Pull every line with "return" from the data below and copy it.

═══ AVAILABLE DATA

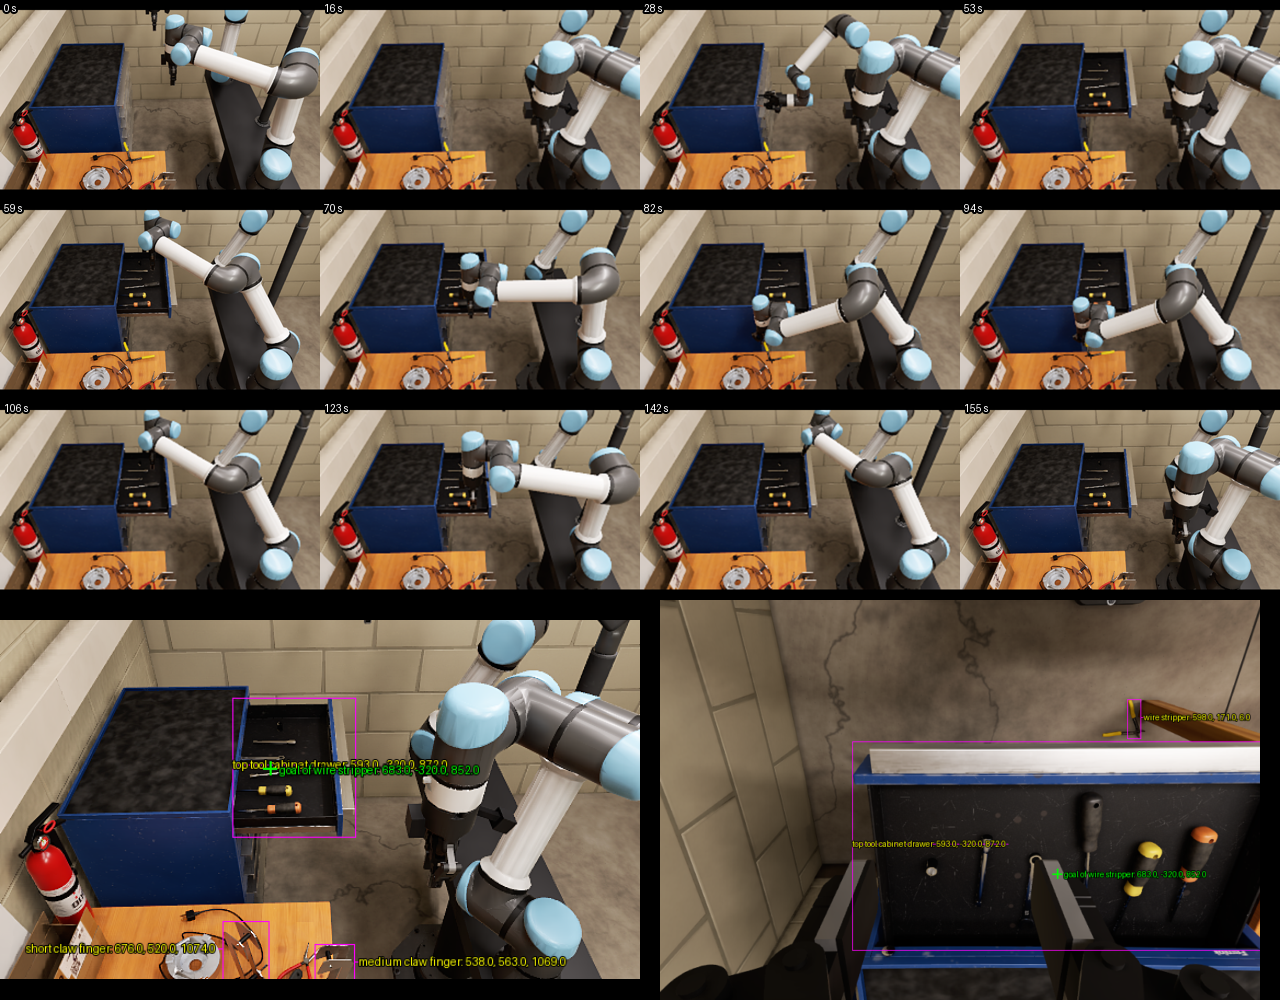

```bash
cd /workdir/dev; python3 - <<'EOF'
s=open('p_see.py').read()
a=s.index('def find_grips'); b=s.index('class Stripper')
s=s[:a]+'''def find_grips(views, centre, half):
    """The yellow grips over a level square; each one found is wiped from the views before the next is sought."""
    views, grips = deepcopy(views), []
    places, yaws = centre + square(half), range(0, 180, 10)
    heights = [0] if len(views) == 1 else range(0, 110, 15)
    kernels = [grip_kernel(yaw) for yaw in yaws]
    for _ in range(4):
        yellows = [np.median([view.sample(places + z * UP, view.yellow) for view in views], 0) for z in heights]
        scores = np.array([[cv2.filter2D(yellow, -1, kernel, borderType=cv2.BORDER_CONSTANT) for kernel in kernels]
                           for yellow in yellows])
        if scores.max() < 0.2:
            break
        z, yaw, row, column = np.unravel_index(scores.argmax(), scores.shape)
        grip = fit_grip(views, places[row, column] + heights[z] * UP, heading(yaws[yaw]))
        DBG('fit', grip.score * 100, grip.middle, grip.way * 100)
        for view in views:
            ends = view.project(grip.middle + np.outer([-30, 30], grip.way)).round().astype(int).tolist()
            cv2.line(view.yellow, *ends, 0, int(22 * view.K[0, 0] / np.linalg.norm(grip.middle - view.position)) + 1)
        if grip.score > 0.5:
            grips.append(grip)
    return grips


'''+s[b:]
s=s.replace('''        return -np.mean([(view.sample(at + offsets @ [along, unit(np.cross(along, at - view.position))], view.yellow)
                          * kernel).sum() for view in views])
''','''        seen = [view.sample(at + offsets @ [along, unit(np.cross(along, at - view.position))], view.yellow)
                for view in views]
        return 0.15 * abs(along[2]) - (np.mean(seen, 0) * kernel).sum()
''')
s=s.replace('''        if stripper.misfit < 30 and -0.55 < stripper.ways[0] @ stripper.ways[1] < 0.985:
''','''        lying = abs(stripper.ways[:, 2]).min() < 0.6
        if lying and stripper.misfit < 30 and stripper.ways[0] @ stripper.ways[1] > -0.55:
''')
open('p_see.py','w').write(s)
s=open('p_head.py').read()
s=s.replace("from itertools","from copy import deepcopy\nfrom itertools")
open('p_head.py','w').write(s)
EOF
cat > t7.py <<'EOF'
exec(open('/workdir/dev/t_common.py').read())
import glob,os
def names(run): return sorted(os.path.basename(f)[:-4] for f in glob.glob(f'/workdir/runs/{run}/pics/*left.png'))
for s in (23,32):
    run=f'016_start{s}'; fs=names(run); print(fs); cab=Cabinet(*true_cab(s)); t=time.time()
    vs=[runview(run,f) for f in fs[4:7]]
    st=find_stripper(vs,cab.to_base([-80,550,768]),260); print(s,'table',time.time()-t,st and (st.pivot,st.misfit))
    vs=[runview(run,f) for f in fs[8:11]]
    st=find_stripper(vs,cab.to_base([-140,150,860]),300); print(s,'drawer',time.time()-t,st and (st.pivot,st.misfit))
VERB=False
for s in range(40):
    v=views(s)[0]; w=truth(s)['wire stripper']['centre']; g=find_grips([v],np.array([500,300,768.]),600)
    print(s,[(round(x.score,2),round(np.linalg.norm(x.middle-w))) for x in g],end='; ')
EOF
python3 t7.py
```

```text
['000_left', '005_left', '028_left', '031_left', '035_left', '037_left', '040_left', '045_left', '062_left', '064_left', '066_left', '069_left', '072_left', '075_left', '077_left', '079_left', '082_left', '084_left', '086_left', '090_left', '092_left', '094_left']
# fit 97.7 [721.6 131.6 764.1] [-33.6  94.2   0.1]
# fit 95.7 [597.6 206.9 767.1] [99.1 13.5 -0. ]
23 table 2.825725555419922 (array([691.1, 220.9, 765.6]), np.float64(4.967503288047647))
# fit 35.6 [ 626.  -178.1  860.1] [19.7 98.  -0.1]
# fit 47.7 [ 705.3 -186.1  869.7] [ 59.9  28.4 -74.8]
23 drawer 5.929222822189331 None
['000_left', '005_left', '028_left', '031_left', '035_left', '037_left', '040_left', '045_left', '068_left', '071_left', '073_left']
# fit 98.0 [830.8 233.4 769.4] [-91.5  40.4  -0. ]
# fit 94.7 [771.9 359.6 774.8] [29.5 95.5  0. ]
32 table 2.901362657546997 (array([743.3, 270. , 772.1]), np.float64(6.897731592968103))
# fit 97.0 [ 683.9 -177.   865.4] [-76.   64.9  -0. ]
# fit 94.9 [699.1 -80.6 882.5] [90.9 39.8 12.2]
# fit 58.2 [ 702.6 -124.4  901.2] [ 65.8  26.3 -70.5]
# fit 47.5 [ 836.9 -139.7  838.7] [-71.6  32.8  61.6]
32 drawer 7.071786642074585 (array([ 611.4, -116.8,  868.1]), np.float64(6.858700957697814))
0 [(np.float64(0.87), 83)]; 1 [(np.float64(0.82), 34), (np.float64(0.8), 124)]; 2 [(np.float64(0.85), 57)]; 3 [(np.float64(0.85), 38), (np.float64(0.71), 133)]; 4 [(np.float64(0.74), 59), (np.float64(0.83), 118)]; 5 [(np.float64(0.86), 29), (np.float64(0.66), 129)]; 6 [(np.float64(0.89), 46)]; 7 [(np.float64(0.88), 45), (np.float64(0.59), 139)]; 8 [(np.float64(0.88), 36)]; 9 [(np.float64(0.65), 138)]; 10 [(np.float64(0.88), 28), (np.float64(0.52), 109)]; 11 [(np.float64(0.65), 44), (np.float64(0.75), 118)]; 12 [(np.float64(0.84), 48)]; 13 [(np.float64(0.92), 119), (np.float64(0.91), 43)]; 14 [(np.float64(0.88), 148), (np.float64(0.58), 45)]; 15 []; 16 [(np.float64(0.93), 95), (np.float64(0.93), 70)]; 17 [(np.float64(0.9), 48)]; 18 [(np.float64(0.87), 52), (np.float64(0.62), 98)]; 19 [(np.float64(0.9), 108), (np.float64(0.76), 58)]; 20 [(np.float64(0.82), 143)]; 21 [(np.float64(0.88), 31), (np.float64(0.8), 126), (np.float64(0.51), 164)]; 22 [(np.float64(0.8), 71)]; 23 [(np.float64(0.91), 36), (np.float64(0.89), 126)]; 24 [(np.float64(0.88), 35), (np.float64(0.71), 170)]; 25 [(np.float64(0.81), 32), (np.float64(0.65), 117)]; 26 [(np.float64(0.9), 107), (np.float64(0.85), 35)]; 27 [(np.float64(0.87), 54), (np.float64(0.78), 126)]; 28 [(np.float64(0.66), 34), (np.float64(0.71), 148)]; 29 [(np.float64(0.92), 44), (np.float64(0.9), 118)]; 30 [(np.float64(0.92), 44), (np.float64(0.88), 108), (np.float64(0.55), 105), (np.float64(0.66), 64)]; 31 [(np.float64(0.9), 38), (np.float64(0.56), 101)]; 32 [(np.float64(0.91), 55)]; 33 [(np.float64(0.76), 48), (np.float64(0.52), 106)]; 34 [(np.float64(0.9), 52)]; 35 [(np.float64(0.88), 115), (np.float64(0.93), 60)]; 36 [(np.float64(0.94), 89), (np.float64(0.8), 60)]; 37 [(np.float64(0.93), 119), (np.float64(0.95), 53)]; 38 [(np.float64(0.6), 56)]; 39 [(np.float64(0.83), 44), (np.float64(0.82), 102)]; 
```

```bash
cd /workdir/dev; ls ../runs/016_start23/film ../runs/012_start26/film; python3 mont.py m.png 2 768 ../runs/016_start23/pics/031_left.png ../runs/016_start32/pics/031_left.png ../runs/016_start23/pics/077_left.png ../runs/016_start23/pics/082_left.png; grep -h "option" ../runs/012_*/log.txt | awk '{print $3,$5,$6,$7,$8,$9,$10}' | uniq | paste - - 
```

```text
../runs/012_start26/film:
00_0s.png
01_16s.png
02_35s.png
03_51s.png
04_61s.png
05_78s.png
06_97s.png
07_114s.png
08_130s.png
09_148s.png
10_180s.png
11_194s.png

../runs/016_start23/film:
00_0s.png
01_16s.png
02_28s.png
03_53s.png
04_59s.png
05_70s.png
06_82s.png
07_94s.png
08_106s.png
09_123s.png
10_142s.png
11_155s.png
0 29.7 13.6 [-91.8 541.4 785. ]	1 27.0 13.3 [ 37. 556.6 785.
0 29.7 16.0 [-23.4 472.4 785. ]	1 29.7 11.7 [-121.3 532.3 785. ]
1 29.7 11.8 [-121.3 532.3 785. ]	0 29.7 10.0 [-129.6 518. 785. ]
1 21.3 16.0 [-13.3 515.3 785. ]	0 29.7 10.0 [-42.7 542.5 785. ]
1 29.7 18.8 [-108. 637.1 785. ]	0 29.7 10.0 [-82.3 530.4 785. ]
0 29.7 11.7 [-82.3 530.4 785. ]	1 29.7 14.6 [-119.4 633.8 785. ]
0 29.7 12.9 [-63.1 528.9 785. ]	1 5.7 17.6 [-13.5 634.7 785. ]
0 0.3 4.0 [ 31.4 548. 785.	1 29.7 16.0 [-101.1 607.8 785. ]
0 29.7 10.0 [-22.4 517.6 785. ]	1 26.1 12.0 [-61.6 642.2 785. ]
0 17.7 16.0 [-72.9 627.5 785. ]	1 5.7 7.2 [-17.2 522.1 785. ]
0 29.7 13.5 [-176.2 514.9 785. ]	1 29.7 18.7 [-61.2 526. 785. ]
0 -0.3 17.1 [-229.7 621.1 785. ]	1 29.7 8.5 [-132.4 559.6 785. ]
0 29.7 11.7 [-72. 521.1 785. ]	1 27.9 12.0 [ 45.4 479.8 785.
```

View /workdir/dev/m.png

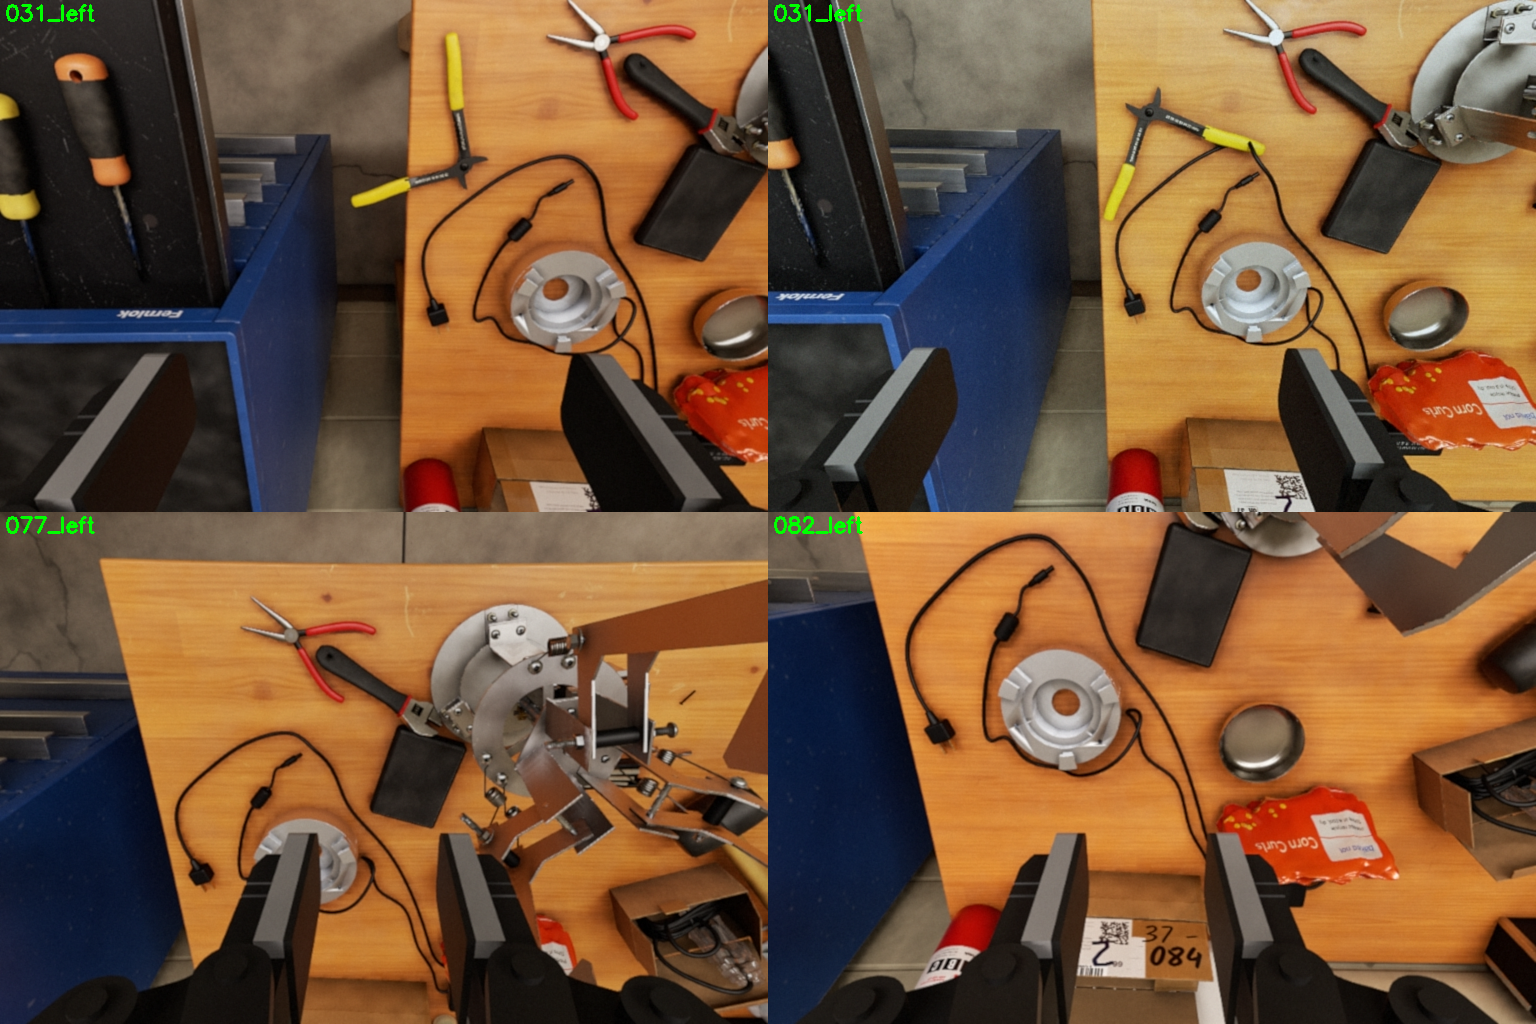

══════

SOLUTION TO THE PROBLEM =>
    return grips
s=s.replace('''        return -np.mean([(view.sample(at + offsets @ [along, unit(np.cross(along, at - view.position))], view.yellow)
        return 0.15 * abs(along[2]) - (np.mean(seen, 0) * kernel).sum()
def names(run): return sorted(os.path.basename(f)[:-4] for f in glob.glob(f'/workdir/runs/{run}/pics/*left.png'))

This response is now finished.